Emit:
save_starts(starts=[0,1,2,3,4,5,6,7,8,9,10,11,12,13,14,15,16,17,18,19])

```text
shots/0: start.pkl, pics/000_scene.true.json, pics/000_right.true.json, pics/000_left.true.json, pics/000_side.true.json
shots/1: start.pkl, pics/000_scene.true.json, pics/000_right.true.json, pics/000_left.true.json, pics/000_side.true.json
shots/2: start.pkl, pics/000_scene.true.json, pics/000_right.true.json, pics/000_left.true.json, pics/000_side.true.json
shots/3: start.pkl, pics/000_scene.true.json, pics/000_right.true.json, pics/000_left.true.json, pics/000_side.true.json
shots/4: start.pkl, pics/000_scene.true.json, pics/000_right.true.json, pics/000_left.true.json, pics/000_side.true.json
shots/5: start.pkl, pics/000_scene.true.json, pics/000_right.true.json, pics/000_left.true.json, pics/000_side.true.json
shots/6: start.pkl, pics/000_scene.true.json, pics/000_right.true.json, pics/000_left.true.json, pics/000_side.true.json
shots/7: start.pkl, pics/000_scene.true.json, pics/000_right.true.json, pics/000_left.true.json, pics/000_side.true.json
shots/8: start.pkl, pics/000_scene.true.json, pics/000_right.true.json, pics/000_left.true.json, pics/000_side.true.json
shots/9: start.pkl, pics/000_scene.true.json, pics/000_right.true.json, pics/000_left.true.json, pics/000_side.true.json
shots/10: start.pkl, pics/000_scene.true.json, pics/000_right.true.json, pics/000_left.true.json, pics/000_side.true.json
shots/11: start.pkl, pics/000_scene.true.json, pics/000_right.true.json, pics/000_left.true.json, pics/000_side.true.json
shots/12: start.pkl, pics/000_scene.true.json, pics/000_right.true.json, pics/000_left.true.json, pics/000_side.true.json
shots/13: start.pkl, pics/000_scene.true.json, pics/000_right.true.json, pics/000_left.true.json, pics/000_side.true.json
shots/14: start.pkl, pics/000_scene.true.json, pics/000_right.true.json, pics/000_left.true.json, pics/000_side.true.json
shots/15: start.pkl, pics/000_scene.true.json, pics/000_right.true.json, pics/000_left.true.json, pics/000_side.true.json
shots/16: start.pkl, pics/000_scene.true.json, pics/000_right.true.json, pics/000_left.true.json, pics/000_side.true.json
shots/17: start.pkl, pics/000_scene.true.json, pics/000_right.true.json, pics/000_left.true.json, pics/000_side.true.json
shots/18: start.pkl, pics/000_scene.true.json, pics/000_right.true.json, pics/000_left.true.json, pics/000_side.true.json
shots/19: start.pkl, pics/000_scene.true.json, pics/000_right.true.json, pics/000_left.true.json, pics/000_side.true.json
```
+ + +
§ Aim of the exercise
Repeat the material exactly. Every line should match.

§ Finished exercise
Emit:
save_starts(starts=[0,1,2,3,4,5,6,7,8,9,10,11,12,13,14,15,16,17,18,19])

```text
shots/0: start.pkl, pics/000_scene.true.json, pics/000_right.true.json, pics/000_left.true.json, pics/000_side.true.json
shots/1: start.pkl, pics/000_scene.true.json, pics/000_right.true.json, pics/000_left.true.json, pics/000_side.true.json
shots/2: start.pkl, pics/000_scene.true.json, pics/000_right.true.json, pics/000_left.true.json, pics/000_side.true.json
shots/3: start.pkl, pics/000_scene.true.json, pics/000_right.true.json, pics/000_left.true.json, pics/000_side.true.json
shots/4: start.pkl, pics/000_scene.true.json, pics/000_right.true.json, pics/000_left.true.json, pics/000_side.true.json
shots/5: start.pkl, pics/000_scene.true.json, pics/000_right.true.json, pics/000_left.true.json, pics/000_side.true.json
shots/6: start.pkl, pics/000_scene.true.json, pics/000_right.true.json, pics/000_left.true.json, pics/000_side.true.json
shots/7: start.pkl, pics/000_scene.true.json, pics/000_right.true.json, pics/000_left.true.json, pics/000_side.true.json
shots/8: start.pkl, pics/000_scene.true.json, pics/000_right.true.json, pics/000_left.true.json, pics/000_side.true.json
shots/9: start.pkl, pics/000_scene.true.json, pics/000_right.true.json, pics/000_left.true.json, pics/000_side.true.json
shots/10: start.pkl, pics/000_scene.true.json, pics/000_right.true.json, pics/000_left.true.json, pics/000_side.true.json
shots/11: start.pkl, pics/000_scene.true.json, pics/000_right.true.json, pics/000_left.true.json, pics/000_side.true.json
shots/12: start.pkl, pics/000_scene.true.json, pics/000_right.true.json, pics/000_left.true.json, pics/000_side.true.json
shots/13: start.pkl, pics/000_scene.true.json, pics/000_right.true.json, pics/000_left.true.json, pics/000_side.true.json
shots/14: start.pkl, pics/000_scene.true.json, pics/000_right.true.json, pics/000_left.true.json, pics/000_side.true.json
shots/15: start.pkl, pics/000_scene.true.json, pics/000_right.true.json, pics/000_left.true.json, pics/000_side.true.json
shots/16: start.pkl, pics/000_scene.true.json, pics/000_right.true.json, pics/000_left.true.json, pics/000_side.true.json
shots/17: start.pkl, pics/000_scene.true.json, pics/000_right.true.json, pics/000_left.true.json, pics/000_side.true.json
shots/18: start.pkl, pics/000_scene.true.json, pics/000_right.true.json, pics/000_left.true.json, pics/000_side.true.json
shots/19: start.pkl, pics/000_scene.true.json, pics/000_right.true.json, pics/000_left.true.json, pics/000_side.true.json
```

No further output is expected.